Mapping Pantone to RAL to RGB

While artists may once have created and used their own chemical compositions and processes for developing their own palettes, since the development of commercial paint production, paint colours - shades such as burnt umber; ultramarine; lead white; prussian blue and so forth - have been largely standardised (Finlay, 2003). 

This formalisation has also given us commercial colour swatches and atlases. Our own eyes had inspired RGB - red, green, blue - in the 1900s with the Young–Helmholtz theory of three color vision (Siddiqi, 2023) which was used for technology - from television into imaging, and into PCs. 
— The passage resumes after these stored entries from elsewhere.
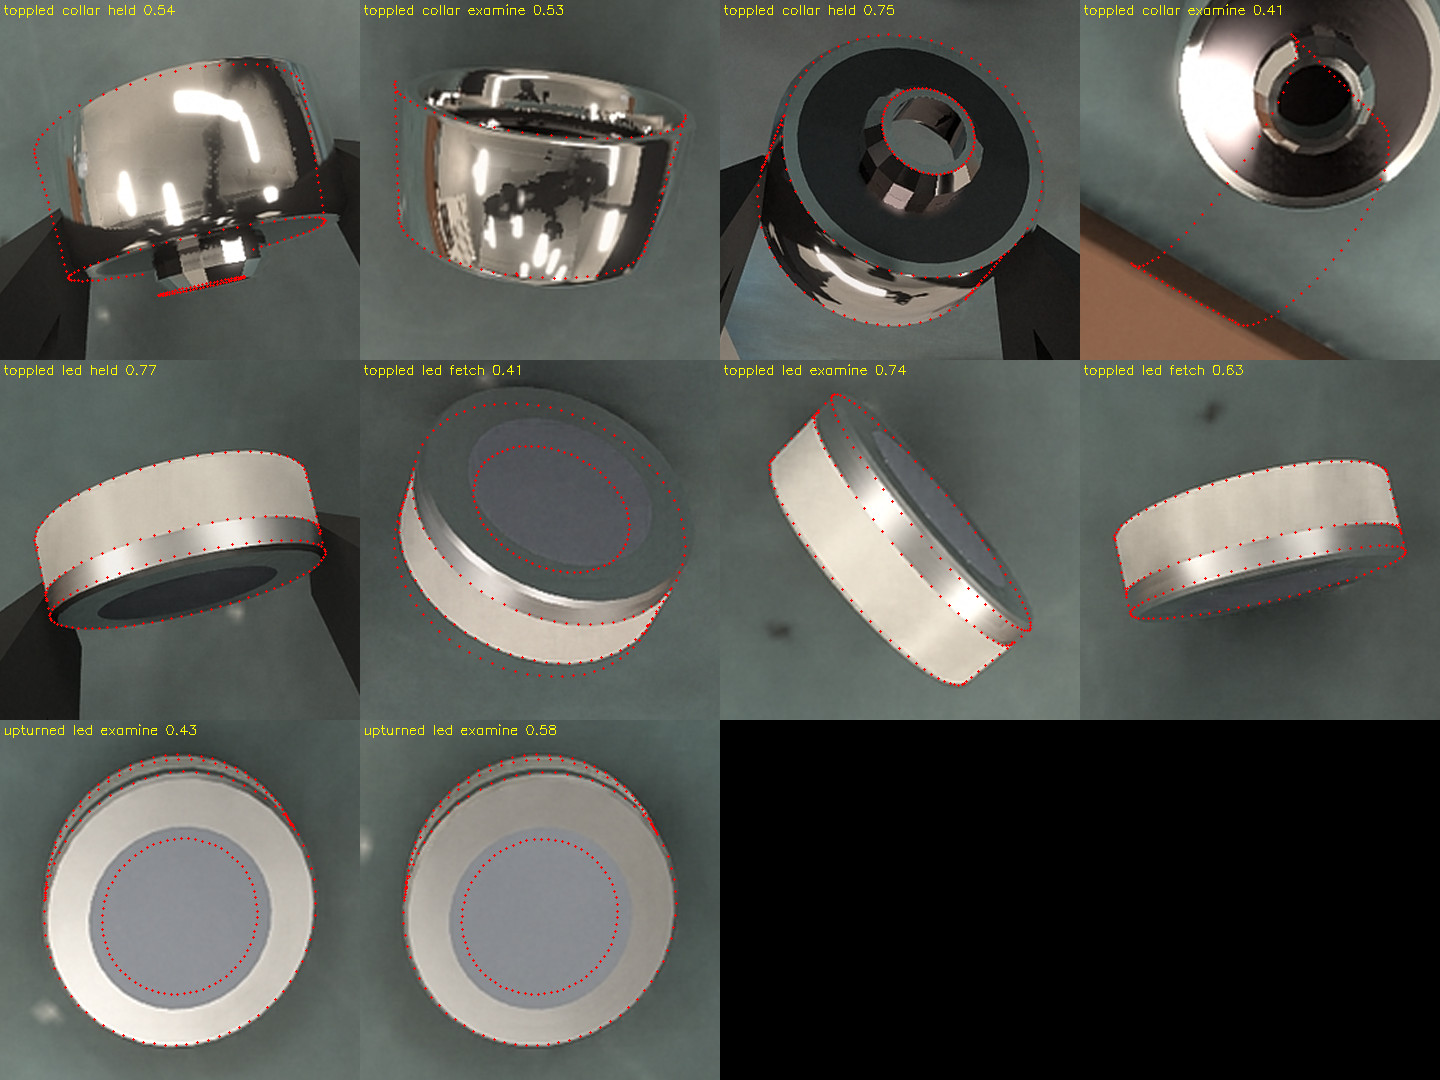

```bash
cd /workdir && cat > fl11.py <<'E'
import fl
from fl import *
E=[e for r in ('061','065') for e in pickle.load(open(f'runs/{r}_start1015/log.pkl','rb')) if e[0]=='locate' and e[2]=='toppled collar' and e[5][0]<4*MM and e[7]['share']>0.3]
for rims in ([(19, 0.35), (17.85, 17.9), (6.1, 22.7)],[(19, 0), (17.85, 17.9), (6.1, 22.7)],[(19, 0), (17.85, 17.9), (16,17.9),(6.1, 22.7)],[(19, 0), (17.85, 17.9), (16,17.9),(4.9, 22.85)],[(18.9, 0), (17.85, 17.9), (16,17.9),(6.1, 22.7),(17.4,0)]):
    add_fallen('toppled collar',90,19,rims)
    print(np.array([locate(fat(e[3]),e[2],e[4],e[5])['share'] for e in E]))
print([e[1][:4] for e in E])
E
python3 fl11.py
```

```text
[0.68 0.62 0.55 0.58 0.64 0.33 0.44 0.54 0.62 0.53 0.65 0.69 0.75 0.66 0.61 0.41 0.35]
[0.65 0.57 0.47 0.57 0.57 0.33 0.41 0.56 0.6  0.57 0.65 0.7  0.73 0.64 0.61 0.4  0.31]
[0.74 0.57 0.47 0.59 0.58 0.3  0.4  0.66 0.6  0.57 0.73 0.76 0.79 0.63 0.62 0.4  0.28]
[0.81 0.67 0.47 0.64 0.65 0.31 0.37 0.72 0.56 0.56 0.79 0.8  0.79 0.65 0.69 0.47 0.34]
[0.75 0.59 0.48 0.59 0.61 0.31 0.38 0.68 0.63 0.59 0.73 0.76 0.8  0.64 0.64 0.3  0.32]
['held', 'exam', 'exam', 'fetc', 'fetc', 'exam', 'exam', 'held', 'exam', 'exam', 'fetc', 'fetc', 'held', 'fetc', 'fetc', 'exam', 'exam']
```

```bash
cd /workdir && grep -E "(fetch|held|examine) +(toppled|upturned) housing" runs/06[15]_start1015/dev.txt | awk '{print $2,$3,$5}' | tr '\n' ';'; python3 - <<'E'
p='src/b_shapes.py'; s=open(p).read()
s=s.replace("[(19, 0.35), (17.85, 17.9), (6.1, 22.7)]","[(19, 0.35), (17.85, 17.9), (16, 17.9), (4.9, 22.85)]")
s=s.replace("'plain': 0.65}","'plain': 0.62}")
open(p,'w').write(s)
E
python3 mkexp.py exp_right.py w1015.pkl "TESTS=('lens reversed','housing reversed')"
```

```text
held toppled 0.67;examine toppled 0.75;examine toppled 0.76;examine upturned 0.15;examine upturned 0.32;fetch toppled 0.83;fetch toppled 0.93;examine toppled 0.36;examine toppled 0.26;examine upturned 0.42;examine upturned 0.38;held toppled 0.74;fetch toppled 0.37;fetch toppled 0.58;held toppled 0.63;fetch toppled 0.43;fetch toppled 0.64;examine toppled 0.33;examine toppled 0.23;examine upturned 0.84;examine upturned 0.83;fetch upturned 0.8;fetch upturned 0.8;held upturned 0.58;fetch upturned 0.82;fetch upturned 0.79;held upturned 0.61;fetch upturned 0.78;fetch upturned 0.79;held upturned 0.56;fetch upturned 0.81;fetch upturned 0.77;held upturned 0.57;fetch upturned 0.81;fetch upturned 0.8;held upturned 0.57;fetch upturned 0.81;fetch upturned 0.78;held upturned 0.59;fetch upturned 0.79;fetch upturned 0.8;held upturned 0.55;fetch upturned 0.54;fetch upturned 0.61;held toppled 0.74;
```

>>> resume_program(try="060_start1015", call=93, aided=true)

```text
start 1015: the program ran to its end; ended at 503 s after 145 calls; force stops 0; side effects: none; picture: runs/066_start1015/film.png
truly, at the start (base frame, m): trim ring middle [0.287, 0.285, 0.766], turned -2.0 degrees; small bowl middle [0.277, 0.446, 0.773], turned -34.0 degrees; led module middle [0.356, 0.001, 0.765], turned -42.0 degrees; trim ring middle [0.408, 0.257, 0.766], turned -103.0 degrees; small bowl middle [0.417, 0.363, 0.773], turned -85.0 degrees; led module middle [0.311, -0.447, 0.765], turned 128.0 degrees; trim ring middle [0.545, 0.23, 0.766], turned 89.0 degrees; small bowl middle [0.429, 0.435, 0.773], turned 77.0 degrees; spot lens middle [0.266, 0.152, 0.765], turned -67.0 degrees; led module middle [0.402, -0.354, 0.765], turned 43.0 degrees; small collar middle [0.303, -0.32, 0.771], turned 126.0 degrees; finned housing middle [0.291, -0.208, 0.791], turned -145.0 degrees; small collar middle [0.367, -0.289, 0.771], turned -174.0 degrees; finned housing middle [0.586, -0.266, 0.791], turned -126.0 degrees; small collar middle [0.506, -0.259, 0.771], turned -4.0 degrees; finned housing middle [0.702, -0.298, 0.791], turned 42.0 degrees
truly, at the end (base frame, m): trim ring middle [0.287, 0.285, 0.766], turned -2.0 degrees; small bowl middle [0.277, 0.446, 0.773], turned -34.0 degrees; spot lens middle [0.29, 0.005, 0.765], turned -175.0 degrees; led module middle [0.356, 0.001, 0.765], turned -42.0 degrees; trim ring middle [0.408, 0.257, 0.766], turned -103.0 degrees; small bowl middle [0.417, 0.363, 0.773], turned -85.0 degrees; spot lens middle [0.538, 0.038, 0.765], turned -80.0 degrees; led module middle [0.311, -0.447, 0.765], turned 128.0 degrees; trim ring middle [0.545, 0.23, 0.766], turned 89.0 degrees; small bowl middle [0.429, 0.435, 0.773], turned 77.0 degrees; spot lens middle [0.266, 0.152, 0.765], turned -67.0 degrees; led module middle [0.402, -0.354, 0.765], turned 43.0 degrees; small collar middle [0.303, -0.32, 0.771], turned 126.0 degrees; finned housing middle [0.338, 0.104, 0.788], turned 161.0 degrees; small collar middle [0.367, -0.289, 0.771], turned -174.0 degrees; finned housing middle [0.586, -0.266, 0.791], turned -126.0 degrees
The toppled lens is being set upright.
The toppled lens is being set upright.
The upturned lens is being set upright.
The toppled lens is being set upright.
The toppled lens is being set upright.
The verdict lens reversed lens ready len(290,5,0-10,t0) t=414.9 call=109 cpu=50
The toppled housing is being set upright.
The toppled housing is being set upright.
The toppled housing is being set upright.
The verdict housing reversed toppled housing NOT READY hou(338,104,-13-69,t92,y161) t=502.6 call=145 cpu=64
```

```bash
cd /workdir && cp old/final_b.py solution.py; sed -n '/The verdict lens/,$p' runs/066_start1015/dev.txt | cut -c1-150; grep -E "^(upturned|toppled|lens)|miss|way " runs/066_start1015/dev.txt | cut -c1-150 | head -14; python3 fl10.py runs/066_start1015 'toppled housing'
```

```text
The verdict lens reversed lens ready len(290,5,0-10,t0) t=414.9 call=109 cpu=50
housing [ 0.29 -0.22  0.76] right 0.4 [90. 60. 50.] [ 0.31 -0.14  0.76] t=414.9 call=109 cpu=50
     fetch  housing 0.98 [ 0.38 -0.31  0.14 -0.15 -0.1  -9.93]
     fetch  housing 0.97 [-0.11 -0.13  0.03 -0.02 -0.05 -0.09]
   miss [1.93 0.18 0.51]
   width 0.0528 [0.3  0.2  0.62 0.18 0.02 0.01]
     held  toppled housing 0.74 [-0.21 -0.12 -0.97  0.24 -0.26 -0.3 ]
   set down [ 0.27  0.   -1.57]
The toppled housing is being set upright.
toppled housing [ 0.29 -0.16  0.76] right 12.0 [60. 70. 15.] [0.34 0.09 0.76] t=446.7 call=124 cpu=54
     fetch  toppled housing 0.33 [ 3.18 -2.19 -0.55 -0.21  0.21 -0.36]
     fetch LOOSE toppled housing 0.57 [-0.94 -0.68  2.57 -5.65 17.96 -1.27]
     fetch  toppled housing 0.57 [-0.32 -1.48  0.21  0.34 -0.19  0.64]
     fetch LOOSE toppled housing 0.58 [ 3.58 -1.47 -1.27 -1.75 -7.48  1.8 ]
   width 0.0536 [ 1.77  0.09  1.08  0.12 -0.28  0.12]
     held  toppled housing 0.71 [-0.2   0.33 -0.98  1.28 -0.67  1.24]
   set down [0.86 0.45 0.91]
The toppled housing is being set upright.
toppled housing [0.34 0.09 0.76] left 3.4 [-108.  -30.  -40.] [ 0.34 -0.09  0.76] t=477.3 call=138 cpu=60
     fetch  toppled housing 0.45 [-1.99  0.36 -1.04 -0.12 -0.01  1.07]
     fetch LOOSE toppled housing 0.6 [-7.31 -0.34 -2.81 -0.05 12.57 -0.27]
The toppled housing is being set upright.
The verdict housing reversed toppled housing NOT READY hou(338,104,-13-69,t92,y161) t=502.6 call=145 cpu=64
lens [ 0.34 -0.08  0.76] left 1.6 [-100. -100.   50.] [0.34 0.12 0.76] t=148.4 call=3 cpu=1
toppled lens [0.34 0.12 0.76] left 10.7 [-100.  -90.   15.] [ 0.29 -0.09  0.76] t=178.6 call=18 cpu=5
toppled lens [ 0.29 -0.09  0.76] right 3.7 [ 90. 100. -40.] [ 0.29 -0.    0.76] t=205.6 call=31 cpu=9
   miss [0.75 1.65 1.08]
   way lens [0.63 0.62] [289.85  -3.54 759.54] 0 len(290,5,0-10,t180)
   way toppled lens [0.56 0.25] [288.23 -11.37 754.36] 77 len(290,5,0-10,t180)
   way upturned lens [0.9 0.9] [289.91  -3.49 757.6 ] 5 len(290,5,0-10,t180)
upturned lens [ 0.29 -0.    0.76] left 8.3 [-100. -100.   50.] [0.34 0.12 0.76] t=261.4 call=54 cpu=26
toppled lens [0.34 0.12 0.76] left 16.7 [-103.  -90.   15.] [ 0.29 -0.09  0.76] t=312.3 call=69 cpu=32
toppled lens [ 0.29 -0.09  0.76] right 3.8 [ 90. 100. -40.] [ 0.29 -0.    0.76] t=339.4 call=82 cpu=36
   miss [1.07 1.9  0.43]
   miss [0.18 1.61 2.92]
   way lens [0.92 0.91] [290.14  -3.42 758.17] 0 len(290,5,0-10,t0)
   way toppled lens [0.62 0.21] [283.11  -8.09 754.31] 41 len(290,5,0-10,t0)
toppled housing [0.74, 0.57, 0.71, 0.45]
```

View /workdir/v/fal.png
The Germans created RAL in the 1920s from the National Committee for Delivery and Quality Assurance (Reichs-Ausschuß für Lieferbedingungen; RAL Colour, 2023) using a numeric code which seemed to be used for industrial applications. 

Then in design and fashion, the Pantone company created their own colour palettes in the 1960s (Eiseman & Recker, 2014; Herbert, 2007). 

The terrible thing is that most of these colours have next to no cross-over. A colour code in one system does not necessarily have an equivalent in another system. 

At least that gets us started.


Sam

References:

CodersTool. (2023). RGB to Pantone. https://www.coderstool.com/rgb-pantone

Eiseman, L., & Recker, K. (2011). Pantone: The Twentieth Century in Color. Chronicle Books.

Finlay, V. (2003). Colour: Travels Through the Paintbox. Hodder & Stoughton.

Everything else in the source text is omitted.